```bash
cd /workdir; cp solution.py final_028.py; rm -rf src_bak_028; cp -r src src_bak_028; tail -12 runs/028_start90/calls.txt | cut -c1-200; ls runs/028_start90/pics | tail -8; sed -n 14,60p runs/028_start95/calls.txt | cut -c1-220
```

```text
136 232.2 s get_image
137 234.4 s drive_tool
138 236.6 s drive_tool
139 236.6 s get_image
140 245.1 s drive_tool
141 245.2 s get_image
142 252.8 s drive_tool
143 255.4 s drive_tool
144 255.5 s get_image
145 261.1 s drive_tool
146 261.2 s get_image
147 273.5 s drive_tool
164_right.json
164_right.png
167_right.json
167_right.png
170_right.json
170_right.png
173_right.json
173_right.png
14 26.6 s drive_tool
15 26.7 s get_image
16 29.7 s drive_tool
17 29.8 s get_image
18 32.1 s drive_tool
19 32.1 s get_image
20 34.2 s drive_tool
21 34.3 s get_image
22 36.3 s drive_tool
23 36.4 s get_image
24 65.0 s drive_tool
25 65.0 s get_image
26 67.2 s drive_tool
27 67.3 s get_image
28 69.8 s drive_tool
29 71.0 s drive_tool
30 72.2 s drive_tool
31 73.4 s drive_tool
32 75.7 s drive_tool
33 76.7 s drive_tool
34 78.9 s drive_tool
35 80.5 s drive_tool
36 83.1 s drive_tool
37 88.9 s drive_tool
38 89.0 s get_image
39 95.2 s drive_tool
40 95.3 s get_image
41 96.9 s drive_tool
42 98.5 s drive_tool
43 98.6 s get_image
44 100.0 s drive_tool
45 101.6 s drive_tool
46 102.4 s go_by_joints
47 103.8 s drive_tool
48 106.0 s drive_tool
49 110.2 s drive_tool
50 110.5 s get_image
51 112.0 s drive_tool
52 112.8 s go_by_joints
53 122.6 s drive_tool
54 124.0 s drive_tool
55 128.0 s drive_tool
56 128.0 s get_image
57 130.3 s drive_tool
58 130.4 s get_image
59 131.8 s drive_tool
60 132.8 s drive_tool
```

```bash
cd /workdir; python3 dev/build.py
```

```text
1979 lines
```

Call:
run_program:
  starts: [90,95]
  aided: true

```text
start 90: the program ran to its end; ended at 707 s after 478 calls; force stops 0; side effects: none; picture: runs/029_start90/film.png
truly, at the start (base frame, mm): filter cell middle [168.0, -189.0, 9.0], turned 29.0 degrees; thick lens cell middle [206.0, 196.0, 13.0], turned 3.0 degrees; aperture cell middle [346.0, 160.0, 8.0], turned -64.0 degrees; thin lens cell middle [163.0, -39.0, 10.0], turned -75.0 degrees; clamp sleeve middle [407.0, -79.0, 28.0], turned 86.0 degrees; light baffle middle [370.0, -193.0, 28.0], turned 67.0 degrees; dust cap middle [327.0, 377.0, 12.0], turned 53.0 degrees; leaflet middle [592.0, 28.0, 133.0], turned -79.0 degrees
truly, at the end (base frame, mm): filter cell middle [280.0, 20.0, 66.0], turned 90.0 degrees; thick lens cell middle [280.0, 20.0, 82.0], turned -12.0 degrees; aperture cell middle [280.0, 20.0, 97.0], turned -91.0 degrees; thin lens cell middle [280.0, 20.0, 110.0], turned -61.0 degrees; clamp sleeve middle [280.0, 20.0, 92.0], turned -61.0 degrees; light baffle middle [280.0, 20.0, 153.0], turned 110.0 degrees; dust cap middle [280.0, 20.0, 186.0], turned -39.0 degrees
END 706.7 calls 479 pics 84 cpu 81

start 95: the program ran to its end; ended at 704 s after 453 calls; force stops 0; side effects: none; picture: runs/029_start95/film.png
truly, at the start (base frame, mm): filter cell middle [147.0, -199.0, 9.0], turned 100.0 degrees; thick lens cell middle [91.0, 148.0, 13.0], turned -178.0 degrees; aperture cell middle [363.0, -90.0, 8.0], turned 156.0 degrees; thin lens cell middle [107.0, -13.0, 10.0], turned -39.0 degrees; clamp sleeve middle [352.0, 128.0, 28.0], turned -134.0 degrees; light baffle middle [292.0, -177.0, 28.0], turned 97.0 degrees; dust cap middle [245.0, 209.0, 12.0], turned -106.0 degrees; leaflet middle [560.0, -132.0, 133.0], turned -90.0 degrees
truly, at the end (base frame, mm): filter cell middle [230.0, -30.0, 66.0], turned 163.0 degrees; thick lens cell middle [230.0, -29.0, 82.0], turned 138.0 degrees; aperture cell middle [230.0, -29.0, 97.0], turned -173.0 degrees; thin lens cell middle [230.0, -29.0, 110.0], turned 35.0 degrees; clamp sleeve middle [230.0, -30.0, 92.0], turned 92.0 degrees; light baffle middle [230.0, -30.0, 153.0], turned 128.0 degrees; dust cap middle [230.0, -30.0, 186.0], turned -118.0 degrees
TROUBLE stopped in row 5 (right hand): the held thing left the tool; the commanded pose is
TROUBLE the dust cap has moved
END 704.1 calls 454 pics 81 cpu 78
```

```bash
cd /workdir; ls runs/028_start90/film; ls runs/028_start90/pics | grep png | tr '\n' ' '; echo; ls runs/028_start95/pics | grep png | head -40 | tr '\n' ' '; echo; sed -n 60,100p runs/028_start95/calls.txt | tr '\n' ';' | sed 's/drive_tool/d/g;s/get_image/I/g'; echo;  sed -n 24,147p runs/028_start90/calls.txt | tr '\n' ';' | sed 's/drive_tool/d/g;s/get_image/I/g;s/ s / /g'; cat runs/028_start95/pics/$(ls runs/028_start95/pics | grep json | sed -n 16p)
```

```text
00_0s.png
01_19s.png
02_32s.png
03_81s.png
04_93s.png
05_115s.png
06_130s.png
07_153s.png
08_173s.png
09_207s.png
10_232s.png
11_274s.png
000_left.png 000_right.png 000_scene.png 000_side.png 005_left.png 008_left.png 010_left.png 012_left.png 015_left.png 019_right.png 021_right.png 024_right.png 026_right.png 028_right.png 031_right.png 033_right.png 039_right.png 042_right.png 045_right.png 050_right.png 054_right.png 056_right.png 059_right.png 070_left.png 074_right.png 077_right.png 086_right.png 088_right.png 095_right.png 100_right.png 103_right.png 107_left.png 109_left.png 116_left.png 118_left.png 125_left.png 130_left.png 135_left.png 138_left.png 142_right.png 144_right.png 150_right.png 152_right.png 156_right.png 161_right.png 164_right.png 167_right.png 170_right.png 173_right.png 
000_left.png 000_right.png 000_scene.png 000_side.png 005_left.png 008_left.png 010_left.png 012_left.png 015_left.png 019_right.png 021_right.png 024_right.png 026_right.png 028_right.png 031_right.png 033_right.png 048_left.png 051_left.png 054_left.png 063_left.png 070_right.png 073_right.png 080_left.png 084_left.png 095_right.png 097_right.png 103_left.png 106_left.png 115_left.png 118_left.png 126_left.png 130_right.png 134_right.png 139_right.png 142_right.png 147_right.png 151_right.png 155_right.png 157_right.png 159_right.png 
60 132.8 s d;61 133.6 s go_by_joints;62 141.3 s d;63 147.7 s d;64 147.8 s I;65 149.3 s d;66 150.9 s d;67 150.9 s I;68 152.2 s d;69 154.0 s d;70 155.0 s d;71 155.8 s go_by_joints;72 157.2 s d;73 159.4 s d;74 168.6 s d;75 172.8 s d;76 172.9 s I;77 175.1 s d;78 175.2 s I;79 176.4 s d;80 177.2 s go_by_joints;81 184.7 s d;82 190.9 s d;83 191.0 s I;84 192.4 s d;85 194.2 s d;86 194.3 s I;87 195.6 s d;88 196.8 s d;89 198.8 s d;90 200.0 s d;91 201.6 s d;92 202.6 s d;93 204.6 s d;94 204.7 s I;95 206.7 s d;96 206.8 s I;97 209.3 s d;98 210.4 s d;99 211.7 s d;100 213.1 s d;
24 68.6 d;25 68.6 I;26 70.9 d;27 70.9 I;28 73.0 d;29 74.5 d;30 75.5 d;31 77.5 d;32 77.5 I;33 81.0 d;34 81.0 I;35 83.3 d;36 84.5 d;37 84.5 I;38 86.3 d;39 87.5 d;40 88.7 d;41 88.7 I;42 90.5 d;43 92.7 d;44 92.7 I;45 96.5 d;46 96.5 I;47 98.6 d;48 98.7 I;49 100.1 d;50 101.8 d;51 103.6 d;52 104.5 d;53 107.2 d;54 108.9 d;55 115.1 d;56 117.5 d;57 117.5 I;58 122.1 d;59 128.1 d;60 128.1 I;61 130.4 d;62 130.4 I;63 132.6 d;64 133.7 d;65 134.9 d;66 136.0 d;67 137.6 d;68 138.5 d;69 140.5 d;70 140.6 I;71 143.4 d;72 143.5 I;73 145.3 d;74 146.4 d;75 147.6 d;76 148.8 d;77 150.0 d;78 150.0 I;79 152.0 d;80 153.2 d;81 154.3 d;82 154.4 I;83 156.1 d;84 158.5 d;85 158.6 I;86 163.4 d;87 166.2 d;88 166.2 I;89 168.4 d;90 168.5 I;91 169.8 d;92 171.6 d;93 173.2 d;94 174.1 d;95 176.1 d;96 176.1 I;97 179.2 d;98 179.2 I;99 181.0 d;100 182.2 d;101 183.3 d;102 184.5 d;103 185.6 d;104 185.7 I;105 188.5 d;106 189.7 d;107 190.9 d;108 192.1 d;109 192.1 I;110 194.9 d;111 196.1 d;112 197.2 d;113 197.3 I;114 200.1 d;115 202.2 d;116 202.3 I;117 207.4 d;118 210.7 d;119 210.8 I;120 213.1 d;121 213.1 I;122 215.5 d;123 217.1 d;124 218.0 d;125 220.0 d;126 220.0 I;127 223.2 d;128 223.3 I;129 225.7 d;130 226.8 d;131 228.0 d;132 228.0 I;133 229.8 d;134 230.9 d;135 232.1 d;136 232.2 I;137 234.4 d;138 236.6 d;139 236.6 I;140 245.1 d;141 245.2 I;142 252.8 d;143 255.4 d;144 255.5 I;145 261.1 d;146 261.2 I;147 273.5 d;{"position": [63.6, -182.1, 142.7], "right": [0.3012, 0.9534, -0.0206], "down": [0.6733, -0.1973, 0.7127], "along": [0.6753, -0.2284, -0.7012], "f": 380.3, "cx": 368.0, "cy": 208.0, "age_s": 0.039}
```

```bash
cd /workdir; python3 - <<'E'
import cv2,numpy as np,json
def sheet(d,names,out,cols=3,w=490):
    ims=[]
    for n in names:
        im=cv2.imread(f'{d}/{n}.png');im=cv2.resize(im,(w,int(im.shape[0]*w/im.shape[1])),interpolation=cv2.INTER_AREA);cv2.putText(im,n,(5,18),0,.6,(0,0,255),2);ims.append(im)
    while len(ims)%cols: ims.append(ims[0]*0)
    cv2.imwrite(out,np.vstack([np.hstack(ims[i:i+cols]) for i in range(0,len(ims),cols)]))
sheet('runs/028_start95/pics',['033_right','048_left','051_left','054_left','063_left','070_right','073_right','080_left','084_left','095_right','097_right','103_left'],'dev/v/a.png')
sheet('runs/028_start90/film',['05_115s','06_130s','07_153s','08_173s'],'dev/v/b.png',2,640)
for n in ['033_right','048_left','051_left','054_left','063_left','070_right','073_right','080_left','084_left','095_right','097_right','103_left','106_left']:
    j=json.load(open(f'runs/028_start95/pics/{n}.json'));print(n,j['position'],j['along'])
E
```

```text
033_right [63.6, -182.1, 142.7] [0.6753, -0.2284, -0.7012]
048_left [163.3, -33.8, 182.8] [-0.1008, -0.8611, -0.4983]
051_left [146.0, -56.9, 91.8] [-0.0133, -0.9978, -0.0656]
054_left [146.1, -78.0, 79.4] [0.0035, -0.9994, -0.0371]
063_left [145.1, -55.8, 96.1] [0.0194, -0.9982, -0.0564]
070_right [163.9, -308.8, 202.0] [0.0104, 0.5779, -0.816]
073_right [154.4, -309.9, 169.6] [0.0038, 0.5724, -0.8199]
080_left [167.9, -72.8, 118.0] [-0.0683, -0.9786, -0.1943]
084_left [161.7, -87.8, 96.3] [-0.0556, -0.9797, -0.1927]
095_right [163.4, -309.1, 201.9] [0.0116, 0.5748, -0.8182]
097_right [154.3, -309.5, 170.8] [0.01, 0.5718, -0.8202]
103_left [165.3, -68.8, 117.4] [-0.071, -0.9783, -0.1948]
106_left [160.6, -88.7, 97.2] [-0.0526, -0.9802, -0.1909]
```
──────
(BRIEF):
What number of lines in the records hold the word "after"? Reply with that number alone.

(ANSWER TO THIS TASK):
2